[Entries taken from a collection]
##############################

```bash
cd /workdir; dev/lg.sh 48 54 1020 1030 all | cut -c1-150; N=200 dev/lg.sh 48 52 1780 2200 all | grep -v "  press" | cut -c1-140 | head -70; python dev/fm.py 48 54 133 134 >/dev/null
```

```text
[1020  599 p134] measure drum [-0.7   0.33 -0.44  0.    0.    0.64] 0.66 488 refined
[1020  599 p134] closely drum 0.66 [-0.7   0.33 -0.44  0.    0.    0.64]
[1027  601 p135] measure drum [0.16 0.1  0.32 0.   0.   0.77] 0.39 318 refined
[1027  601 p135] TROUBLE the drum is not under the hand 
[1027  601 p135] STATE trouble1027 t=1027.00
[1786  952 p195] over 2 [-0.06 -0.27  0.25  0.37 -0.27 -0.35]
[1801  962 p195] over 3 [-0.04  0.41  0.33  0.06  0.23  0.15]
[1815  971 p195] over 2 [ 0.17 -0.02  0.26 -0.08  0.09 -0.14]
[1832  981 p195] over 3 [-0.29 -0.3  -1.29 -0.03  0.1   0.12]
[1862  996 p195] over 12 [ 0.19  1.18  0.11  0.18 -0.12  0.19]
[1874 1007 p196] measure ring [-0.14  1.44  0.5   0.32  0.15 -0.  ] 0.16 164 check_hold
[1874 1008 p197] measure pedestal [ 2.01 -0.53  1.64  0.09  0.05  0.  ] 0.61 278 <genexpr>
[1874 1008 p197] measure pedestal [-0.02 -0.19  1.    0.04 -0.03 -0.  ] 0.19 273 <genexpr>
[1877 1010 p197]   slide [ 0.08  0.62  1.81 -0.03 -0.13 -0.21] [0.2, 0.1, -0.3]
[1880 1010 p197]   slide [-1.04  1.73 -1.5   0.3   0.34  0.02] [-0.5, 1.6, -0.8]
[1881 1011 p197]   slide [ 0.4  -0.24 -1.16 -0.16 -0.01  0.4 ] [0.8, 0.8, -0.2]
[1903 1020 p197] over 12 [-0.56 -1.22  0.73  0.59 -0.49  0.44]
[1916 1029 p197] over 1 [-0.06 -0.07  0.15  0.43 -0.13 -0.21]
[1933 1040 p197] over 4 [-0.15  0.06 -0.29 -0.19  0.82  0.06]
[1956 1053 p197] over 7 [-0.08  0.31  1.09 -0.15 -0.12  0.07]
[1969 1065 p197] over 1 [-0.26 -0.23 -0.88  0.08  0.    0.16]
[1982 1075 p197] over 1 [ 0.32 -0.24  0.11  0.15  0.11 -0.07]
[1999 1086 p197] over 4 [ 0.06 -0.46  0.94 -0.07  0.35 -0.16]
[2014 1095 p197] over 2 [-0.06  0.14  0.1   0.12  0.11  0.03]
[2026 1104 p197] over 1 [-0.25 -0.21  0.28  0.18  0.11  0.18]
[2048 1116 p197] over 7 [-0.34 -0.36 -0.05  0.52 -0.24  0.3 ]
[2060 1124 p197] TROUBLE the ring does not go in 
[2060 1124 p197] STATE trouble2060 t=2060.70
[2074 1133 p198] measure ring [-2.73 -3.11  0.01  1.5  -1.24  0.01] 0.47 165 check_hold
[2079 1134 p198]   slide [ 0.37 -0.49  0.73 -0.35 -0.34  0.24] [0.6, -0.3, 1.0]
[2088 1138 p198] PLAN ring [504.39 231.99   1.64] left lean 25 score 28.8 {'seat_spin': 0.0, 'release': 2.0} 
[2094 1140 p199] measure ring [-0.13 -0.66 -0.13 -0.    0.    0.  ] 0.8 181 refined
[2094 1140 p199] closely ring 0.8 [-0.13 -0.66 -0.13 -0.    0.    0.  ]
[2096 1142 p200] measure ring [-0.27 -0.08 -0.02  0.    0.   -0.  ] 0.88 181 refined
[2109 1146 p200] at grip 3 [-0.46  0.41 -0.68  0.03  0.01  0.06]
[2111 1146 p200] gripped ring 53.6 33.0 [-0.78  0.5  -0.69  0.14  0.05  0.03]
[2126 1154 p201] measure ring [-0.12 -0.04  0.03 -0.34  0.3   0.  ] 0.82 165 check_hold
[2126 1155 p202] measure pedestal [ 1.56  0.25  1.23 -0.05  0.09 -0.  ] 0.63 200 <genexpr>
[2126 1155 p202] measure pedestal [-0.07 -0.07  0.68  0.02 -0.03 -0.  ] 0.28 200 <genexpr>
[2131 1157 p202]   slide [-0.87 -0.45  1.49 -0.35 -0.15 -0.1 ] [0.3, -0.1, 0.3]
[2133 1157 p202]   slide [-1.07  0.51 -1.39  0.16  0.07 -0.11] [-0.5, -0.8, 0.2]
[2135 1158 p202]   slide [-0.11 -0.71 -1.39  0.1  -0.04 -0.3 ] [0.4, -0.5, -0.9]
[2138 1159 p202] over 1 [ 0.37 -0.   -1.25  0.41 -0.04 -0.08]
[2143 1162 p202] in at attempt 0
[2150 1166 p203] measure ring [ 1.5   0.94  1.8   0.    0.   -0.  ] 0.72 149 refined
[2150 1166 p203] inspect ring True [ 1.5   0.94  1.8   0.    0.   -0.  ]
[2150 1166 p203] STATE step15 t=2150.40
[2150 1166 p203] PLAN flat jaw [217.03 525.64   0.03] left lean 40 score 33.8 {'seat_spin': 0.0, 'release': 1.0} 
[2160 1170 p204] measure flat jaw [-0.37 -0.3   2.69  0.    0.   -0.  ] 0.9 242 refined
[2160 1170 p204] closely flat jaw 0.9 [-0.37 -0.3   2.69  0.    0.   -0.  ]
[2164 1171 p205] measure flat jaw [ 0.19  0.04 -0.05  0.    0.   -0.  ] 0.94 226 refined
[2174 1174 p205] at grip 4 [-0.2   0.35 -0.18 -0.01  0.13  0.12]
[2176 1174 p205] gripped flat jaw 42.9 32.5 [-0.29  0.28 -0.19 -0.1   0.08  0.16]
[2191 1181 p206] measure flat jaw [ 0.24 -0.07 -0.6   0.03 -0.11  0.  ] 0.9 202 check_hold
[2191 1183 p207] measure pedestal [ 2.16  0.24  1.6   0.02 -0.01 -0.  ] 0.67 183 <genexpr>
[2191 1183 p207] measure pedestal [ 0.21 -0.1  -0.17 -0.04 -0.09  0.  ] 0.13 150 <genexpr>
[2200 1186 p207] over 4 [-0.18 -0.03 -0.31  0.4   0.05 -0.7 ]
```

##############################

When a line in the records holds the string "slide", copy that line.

[1877 1010 p197]   slide [ 0.08  0.62  1.81 -0.03 -0.13 -0.21] [0.2, 0.1, -0.3]
[1880 1010 p197]   slide [-1.04  1.73 -1.5   0.3   0.34  0.02] [-0.5, 1.6, -0.8]
[1881 1011 p197]   slide [ 0.4  -0.24 -1.16 -0.16 -0.01  0.4 ] [0.8, 0.8, -0.2]
[2079 1134 p198]   slide [ 0.37 -0.49  0.73 -0.35 -0.34  0.24] [0.6, -0.3, 1.0]
[2131 1157 p202]   slide [-0.87 -0.45  1.49 -0.35 -0.15 -0.1 ] [0.3, -0.1, 0.3]
[2133 1157 p202]   slide [-1.07  0.51 -1.39  0.16  0.07 -0.11] [-0.5, -0.8, 0.2]
[2135 1158 p202]   slide [-0.11 -0.71 -1.39  0.1  -0.04 -0.3 ] [0.4, -0.5, -0.9]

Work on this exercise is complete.